Anthropic names Theo Hourmouzis as ANZ Chief in Sydney
Anthropic has appointed Theo Hourmouzis as General Manager for Australia and New Zealand and opened an office in Sydney.
Hourmouzis joins the artificial intelligence company from Snowflake, where he was Senior Vice President for Australia, New Zealand and ASEAN. He will lead Anthropic's local team and set strategy for customers in both countries.
The appointment is part of a broader regional expansion. Anthropic has recently opened offices in Tokyo and Bengaluru, with Sydney establishing an Australian base as it seeks closer ties with customers and partners across the Asia-Pacific market.
Before joining Anthropic, Hourmouzis spent more than two decades in technology leadership roles across Asia Pacific, working with enterprise and public sector organisations in financial services, retail, aviation and government.
In Australia and New Zealand, Anthropic is seeking to deepen relationships with organisations including Commonwealth Bank and Quantium. It is also working with research institutions including Australian National University, Murdoch Children's Research Institute, Garvan Institute of Medical Research and Curtin University.

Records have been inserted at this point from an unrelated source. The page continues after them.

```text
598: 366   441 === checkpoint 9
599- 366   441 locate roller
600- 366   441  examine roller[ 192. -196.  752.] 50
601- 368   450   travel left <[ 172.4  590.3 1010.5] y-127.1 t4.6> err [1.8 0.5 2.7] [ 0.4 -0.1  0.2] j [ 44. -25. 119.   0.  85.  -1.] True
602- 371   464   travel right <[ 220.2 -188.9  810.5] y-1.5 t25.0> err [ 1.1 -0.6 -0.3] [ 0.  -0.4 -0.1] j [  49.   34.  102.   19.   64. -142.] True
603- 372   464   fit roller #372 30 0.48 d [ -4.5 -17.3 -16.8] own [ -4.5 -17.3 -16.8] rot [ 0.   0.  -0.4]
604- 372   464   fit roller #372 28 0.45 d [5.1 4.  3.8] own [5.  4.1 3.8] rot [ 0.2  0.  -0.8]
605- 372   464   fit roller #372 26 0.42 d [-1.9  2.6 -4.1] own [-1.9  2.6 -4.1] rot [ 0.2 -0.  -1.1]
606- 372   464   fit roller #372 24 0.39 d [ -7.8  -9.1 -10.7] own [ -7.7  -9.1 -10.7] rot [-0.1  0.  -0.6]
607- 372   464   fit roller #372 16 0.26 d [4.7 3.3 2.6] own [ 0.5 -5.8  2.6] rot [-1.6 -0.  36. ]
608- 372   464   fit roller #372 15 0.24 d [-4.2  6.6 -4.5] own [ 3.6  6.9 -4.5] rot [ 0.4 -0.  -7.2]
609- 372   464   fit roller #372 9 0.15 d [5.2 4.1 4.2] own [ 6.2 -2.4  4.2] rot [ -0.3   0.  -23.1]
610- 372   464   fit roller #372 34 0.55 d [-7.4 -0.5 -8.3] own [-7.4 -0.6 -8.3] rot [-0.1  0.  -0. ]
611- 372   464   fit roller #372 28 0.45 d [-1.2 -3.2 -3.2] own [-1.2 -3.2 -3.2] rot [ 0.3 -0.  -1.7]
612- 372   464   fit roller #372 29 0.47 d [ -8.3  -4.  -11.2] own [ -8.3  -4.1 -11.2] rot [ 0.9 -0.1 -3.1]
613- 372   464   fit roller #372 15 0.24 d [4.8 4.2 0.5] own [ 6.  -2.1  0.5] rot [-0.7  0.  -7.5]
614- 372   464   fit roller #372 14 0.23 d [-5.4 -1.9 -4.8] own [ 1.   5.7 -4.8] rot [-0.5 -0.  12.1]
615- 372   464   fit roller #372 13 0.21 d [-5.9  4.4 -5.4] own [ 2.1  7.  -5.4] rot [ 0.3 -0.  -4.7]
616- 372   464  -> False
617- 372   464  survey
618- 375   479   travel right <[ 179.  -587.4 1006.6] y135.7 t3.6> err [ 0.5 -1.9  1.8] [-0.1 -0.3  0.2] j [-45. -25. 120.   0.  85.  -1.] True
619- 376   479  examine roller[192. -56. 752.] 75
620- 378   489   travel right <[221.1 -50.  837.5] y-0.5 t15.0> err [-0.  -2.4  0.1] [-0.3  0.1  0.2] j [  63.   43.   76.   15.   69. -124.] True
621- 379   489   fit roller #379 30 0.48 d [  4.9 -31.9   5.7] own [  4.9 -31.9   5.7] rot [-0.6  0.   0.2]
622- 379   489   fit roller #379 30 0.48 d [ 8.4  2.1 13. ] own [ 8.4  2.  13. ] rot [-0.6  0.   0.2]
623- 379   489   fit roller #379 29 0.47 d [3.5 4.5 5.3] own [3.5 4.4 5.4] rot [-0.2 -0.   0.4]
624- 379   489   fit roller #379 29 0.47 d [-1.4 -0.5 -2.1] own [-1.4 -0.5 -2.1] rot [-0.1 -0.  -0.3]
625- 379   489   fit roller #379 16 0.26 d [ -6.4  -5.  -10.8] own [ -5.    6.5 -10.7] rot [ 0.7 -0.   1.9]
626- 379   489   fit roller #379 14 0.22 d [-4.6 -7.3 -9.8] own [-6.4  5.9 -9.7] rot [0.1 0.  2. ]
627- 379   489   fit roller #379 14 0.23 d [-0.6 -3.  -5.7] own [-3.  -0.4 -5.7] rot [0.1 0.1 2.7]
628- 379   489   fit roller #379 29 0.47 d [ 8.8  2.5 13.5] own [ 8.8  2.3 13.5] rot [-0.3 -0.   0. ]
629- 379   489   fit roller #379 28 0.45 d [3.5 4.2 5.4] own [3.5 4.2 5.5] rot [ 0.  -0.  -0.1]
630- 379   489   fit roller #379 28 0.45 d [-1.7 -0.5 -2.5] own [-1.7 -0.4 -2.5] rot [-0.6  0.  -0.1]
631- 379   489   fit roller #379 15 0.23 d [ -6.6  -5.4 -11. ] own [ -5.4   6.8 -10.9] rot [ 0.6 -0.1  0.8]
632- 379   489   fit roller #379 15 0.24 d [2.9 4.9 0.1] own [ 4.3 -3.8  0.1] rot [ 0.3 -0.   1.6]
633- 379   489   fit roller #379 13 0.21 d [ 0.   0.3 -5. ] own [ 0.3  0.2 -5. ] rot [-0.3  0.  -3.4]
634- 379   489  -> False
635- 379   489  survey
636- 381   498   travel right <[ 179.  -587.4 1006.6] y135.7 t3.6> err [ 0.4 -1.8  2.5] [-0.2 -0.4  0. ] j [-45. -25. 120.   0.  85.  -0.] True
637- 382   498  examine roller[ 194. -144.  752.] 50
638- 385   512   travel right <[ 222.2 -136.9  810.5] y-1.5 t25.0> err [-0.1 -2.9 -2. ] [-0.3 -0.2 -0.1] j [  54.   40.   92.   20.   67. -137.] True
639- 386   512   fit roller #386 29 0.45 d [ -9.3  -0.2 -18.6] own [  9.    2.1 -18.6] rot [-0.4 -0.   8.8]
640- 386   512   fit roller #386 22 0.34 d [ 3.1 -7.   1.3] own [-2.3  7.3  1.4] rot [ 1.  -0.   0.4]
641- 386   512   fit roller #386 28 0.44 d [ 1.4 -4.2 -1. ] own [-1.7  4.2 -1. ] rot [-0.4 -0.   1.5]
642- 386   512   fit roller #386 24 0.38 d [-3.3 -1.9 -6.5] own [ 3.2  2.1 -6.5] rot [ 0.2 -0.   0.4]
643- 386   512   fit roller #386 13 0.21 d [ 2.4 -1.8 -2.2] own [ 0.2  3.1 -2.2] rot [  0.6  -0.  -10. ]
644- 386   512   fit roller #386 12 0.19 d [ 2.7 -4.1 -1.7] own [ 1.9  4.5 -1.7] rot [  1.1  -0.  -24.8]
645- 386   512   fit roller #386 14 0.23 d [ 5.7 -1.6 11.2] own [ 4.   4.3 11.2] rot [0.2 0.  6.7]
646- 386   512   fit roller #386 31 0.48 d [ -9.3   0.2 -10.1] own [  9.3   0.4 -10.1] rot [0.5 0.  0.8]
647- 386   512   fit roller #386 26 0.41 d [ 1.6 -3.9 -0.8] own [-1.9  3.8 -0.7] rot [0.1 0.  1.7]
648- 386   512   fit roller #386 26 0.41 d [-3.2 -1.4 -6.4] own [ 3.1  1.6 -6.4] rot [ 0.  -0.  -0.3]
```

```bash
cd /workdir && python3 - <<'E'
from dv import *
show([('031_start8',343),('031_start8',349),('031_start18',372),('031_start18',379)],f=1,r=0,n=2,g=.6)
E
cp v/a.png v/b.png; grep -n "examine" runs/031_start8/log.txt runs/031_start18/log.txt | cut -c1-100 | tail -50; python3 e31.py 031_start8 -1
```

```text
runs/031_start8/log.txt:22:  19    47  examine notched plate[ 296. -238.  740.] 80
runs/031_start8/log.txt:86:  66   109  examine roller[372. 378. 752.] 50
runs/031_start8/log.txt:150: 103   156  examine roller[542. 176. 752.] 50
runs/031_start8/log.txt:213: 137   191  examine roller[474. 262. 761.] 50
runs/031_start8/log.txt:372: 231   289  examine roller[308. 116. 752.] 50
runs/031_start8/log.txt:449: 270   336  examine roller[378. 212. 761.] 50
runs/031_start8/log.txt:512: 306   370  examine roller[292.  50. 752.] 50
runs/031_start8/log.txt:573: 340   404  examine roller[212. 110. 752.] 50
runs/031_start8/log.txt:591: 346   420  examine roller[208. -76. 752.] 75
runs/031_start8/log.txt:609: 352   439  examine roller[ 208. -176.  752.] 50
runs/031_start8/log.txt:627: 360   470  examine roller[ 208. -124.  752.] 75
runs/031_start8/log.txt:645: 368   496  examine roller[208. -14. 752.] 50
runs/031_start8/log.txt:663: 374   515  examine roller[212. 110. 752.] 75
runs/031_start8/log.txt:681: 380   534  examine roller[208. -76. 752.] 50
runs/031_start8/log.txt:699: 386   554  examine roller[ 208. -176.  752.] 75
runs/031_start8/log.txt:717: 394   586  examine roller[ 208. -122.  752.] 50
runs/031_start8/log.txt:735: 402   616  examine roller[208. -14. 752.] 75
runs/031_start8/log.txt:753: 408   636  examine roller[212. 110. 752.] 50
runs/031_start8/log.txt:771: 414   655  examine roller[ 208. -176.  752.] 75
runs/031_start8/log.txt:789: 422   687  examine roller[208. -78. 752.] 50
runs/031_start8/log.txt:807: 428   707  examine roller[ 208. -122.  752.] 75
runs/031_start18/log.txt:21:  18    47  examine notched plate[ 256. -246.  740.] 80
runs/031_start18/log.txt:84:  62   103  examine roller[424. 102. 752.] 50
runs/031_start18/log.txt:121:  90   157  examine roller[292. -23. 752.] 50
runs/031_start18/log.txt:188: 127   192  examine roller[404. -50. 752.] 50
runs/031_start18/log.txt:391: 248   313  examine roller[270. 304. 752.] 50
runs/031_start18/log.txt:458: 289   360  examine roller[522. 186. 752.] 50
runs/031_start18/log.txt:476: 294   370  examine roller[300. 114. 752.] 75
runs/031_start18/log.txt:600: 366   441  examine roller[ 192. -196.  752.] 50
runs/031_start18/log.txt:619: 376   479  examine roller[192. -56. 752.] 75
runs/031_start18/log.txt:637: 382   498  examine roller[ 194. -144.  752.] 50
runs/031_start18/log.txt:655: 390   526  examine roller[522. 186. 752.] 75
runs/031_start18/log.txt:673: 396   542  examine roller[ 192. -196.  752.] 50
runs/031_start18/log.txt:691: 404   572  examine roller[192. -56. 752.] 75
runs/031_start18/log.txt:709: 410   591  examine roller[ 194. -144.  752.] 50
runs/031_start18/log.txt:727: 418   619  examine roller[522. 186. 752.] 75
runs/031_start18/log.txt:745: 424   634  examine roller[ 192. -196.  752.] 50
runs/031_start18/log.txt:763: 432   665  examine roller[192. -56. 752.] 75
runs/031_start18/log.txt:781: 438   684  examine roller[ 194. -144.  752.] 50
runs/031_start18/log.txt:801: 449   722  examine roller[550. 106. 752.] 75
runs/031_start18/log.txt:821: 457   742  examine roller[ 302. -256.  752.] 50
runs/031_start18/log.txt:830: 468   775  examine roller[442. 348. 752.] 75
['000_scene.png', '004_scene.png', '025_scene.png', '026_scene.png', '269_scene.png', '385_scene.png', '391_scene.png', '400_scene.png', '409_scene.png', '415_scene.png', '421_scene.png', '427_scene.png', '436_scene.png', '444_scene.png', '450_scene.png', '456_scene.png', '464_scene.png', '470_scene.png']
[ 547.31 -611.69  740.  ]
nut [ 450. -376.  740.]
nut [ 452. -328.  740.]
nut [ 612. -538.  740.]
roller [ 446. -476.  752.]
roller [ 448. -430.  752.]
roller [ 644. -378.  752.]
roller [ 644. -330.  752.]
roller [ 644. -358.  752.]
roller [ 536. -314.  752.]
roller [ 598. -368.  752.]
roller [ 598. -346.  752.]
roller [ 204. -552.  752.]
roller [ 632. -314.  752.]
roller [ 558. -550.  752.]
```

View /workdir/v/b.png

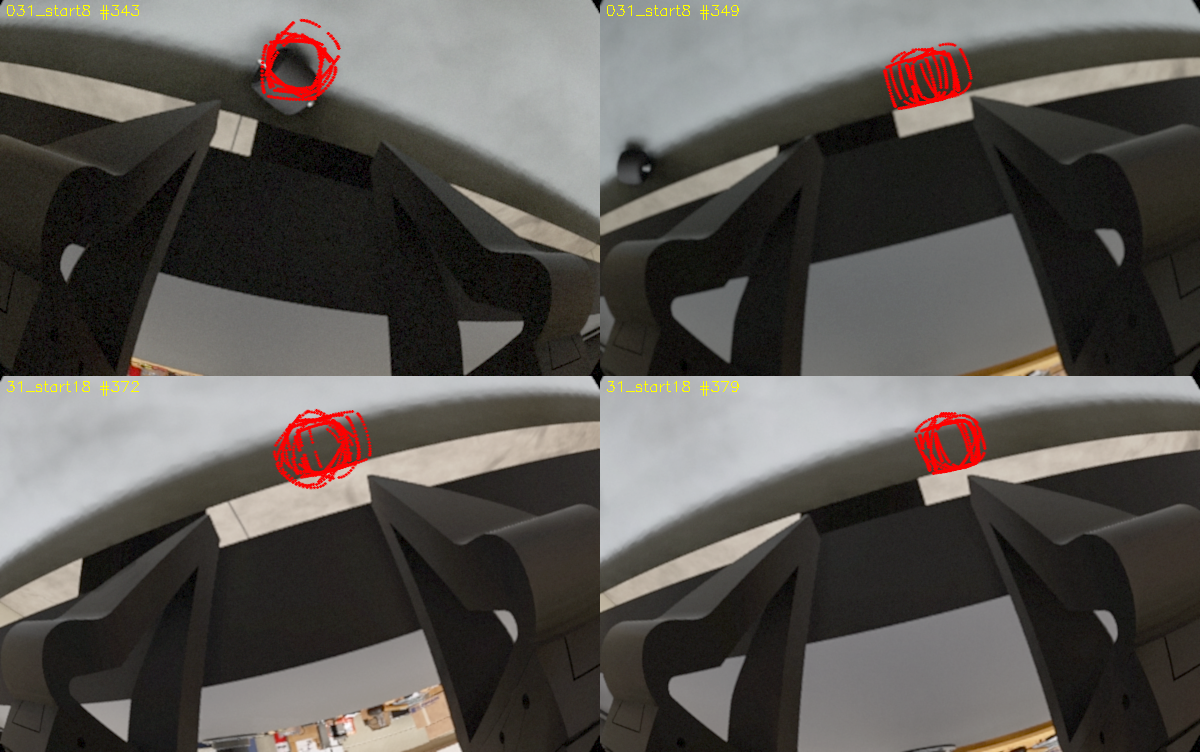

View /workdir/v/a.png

Its activity in the market also includes work linked to a memorandum of understanding signed with the Australian government. The hire reflects Anthropic's view that artificial intelligence adoption in the region will depend on responsible development and deployment.
"Organisations across Australia and New Zealand are thinking carefully about how to adopt AI, and they want partners who take safety and rigor as seriously as they take the opportunity," said Theo Hourmouzis, General Manager of Australia and New Zealand at Anthropic. "That's what drew me to Anthropic. I've spent my career working with businesses and governments across this region, and the organizations that do best with AI will be the ones that pair ambition with discipline."
Anthropic has also been building commercial partnerships in the market, recently announcing collaborations with Canva and Xero.
Under the Canva arrangement, Canva Design Engine and Visual Suite will be brought into Claude Design by Anthropic Labs. The Xero agreement is a multi-year partnership that will place Claude within Xero's products while integrating Xero's financial data and tools into Claude.ai.
Non-profit work
Another local relationship involves YMCA South Australia, which is working with Anthropic as a Claude for Nonprofits Partner. The organisation operates across more than 65 community locations and has around 1,250 staff.
YMCA South Australia has used Claude to build custom artificial intelligence tools for operational analysis, content production and technical work that had previously been outsourced. The example highlights Anthropic's push beyond large corporate users into education, research and non-profit settings.
"The future for us is about Claude becoming embedded infrastructure, a core part of how we run the organisation," said Devan Seamans, Head of Marketing & Technology, YMCA South Australia. "That requires a platform with the enterprise governance and controls to match the obligations of a large not-for-profit. We want to be a leader in the Australian NFP space with AI adoption, and Anthropic's approach gives us the confidence to pursue that."
Chris Ciauri, Anthropic's Managing Director of International, linked the appointment to the group's long-term plans in the region. He said the company sees scope for artificial intelligence to contribute to economic growth if organisations adopt it responsibly.
"Theo's appointment reflects the conviction we share with the Australian government that AI can drive economic growth when it's developed and deployed responsibly," said Chris Ciauri, Managing Director of International at Anthropic. "He's spent decades helping organisations adopt new technology, and he'll build the team and partnerships we need to support our customers across Australia and New Zealand for the long term."
On LinkedIn, Hourmouzis said he was joining with a founding team of account executives and applied AI engineers. He wrote that he sees a strong opportunity in Australia and New Zealand as organisations move from AI ambition to practical use.